While the current health care reform legislation and the 1965 Medicare legislation are different, the predictable tendency of employers to find loopholes in the law and then exploit them is not. Commenting on the need to scrutinize the current reform legislation from a union perspective, UE General Secretary Treasurer Bruce Klipple said, “We know that employers in both the private and public sector would like to wash their hands of having to provide the healthcare that they currently are forced to provide. They are forced to provide what they do only because of our union contracts. Every contract negotiation they try to shift the growing health insurance and health care costs onto our backs, and this attack has been unfolding for decades. Some want to stop providing coverage altogether. And, as we have discovered, none of these employers will lift a finger to work for real healthcare reform. They want to walk away, and as cheaply as possible. They may claim otherwise, but the facts show this to be their intent.”

Klipple continued, “Our labor movement had better start reviewing the current health care reform proposals with the probable employer reaction in mind. For instance, if the fines on employers for refusing to provide health insurance are far less than the costs of providing that coverage, we know they will jump at the chance to try to dump the full costs onto the backs of our members. We already pay far too much for too-little healthcare, and we refuse to pay any more.

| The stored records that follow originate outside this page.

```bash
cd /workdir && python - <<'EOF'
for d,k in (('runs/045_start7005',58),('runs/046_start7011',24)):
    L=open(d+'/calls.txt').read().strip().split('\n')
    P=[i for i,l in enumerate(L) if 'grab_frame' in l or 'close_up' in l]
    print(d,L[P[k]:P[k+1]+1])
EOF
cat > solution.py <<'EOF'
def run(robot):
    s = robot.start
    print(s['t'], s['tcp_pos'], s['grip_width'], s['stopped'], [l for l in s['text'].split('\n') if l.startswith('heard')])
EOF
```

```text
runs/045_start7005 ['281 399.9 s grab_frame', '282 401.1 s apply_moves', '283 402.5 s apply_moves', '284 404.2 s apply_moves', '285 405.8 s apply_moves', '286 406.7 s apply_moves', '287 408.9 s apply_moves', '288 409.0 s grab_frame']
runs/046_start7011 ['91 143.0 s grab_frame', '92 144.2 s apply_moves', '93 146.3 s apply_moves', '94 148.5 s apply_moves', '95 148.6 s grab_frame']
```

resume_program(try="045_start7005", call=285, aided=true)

If Democrats think that somehow we are excited about paying more just so they can declare victory, they are mistaken. Are Democrats planning on passing a “Strikers’ Rights” bill so we can prevail in the strikes that will surely come when employers try to cancel our health care? Of course not. I have asked the UE Washington Office to work with other unions to ascertain – as best we can at this point – just how passage of some version of the current reform will impact our current coverages. We are not looking for more reasons to be critical; we are doing our homework. This is too important and too costly an issue to allow for any guesswork. We need to know ahead of time how employers might use the bill for their own purposes. It’s not acceptable to find this out 2 or 3 years from now when it’s too late.”

The 1965 episode provides a cautionary note for our current situation. Employers have historically looked out for their own interests, and not ours. They will use the passage of any healthcare and insurance reform legislation for their own selfish ends, to the extent that they are allowed to do so. It is therefore up to us as union members to urge lawmakers to build-in to the current reform the sorts of components that will prevent employers from doing this. Working people did not remove the proven single-payer reform solution from the health care reform toolbox, Democrats did. It is therefore our obligation to our membership – and all working people – to ensure that whatever reform might eventually pass Congress actually improves our situation, and actually contains real prohibitions on employers who would twist and abuse the law to escape their responsibility to their employees to provide -- and pay for -- healthcare coverage.